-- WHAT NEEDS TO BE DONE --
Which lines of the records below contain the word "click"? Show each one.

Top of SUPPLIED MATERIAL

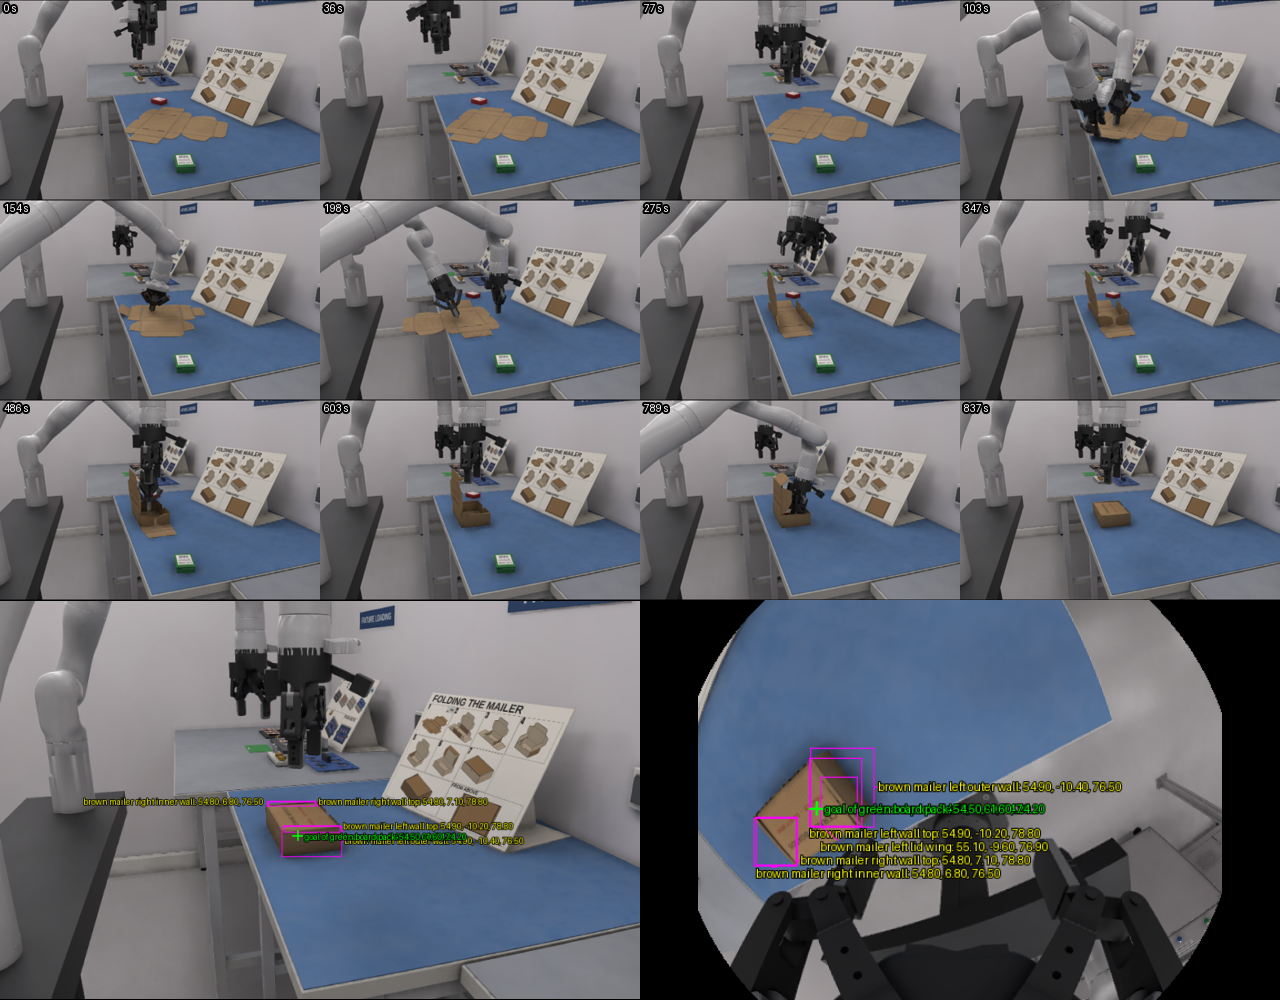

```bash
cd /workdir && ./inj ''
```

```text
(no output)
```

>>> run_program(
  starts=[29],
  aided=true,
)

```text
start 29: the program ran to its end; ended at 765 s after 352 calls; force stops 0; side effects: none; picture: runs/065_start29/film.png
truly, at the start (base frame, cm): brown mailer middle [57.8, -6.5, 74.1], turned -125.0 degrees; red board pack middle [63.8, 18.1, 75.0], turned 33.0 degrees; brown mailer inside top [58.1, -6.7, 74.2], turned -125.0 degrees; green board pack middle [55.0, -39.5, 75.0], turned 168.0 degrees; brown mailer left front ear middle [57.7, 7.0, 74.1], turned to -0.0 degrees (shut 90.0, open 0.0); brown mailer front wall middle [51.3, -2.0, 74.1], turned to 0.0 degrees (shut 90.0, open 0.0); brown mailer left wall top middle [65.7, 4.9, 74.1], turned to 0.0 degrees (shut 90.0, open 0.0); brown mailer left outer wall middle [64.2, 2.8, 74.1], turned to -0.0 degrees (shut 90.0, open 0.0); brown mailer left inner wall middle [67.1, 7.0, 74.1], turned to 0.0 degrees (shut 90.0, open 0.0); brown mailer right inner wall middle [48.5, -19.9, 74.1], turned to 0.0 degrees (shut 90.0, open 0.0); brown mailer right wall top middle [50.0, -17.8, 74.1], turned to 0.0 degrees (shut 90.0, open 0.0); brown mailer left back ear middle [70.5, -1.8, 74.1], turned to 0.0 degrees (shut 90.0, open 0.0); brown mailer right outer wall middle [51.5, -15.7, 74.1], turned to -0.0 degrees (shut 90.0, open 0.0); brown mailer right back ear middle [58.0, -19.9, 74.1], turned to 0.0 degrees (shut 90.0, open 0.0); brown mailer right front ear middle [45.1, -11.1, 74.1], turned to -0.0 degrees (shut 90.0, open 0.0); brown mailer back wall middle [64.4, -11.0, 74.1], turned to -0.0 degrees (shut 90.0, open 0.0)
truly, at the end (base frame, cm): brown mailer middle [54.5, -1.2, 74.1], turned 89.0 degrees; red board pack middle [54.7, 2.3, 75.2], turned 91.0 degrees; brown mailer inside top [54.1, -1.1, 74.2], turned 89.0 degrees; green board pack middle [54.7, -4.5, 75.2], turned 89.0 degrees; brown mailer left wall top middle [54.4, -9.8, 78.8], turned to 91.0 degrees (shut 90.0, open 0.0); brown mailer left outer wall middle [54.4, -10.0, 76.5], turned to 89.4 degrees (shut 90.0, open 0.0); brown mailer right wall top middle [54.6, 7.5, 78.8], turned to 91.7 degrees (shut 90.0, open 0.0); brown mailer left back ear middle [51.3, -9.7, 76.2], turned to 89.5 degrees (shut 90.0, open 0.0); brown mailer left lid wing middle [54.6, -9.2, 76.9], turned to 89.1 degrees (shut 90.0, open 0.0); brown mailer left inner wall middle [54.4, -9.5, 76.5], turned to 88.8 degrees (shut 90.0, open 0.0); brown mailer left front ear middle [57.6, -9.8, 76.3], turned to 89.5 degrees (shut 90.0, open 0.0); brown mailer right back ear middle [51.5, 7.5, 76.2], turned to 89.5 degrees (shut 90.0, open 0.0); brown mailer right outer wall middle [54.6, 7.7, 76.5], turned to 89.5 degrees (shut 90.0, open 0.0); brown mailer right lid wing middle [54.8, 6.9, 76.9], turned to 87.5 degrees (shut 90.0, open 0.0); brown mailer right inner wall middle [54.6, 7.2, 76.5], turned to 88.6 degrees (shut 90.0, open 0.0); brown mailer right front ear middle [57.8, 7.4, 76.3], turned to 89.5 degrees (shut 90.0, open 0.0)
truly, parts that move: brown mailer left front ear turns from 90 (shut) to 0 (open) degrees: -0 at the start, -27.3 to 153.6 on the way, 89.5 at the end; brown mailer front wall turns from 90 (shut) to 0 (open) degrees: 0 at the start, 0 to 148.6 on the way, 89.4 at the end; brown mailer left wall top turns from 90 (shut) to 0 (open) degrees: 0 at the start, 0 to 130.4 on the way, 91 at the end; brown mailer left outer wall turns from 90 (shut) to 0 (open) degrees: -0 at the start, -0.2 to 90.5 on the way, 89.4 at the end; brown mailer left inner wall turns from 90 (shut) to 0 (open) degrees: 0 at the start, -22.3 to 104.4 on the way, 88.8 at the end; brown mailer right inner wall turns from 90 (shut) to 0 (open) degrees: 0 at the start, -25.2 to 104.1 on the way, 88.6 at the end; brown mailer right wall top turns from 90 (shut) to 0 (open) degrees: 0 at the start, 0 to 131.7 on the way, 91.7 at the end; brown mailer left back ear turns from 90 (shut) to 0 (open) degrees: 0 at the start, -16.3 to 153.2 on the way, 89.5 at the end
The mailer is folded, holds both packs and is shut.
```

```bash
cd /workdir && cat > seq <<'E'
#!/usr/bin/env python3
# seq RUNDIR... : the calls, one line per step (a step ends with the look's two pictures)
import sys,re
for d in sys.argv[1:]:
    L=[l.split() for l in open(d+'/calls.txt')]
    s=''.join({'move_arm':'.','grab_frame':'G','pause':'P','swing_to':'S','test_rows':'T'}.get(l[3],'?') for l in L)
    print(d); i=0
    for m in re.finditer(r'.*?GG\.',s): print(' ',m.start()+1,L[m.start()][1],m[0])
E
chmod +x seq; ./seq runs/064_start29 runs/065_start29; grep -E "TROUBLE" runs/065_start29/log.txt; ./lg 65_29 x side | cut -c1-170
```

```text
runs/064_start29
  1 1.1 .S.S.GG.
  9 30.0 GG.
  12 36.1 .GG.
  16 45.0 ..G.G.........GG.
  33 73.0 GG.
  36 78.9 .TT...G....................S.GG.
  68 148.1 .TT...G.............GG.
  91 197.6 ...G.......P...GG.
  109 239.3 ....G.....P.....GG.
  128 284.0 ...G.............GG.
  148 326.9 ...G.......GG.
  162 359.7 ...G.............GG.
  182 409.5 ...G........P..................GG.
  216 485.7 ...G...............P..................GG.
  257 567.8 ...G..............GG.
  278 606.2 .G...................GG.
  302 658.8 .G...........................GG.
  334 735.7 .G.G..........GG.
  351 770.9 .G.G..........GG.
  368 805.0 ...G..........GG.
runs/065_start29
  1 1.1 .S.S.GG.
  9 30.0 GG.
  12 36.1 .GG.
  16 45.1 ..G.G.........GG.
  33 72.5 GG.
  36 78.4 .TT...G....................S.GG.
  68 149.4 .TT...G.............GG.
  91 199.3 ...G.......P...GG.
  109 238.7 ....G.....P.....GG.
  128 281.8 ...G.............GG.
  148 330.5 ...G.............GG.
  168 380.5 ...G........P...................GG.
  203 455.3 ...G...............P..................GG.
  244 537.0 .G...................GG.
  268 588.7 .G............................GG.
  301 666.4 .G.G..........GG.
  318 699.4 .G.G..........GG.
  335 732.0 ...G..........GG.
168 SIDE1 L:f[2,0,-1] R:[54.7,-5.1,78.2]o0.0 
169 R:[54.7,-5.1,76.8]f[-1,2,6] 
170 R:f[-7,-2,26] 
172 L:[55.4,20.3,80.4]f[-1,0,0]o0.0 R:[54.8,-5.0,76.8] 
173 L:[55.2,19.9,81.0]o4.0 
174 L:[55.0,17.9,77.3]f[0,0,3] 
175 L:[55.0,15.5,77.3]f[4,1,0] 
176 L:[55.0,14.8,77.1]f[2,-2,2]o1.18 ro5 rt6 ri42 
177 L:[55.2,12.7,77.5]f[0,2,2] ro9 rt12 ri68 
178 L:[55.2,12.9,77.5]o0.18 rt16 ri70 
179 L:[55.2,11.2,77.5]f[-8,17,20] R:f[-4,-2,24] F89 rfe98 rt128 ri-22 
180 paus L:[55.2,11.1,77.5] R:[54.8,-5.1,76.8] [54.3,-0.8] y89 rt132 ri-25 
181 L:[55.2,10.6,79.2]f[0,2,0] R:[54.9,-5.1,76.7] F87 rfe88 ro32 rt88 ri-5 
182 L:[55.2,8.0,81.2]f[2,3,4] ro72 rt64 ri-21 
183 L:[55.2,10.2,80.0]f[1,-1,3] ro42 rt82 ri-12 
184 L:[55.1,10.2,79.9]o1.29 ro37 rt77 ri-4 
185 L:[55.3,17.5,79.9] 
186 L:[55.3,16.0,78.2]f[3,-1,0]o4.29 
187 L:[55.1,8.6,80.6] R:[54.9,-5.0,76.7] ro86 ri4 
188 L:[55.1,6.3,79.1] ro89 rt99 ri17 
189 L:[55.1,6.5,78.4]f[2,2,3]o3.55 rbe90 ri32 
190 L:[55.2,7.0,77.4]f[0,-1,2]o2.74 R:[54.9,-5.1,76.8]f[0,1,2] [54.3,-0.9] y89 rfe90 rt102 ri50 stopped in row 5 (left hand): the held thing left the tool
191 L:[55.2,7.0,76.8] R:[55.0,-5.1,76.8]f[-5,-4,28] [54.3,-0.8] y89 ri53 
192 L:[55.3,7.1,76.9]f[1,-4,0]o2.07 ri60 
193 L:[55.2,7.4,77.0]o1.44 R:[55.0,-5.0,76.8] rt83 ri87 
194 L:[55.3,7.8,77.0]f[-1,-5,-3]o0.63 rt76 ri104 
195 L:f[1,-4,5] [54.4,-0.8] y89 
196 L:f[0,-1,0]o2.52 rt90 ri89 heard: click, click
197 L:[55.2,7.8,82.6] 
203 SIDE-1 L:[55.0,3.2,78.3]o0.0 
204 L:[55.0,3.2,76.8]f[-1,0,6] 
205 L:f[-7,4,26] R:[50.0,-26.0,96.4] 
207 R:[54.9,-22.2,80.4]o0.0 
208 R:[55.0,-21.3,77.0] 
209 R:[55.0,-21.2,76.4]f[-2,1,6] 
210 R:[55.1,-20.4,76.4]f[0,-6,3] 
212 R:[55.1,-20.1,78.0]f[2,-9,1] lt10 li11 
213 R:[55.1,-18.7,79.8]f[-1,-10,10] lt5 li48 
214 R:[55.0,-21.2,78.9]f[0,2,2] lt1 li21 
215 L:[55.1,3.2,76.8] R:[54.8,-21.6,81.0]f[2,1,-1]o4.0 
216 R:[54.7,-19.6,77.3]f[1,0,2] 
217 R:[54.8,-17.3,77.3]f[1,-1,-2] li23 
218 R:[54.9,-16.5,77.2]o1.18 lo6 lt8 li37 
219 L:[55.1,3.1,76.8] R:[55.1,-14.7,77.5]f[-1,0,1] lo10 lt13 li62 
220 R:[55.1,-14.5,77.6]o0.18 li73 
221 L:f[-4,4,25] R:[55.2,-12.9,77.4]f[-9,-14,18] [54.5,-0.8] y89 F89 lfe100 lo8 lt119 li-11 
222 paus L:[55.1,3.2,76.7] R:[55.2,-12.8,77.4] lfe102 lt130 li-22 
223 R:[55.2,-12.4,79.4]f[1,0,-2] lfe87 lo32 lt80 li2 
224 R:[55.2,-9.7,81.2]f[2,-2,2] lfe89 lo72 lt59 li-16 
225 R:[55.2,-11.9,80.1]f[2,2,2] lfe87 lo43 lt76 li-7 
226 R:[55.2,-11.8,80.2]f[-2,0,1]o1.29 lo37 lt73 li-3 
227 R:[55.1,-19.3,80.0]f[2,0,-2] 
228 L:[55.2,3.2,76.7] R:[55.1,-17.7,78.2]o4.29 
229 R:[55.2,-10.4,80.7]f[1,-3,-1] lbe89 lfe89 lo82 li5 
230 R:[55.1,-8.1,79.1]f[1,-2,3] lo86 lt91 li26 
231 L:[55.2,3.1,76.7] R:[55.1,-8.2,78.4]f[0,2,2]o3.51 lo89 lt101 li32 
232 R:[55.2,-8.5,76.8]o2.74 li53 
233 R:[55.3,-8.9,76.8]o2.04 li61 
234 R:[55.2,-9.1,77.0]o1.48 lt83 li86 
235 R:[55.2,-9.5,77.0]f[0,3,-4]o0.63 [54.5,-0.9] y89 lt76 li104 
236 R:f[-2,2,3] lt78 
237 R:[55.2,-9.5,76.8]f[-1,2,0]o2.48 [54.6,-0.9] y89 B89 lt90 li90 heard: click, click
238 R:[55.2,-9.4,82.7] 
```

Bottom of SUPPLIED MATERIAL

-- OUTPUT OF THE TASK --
196 L:f[0,-1,0]o2.52 rt90 ri89 heard: click, click
237 R:[55.2,-9.5,76.8]f[-1,2,0]o2.48 [54.6,-0.9] y89 B89 lt90 li90 heard: click, click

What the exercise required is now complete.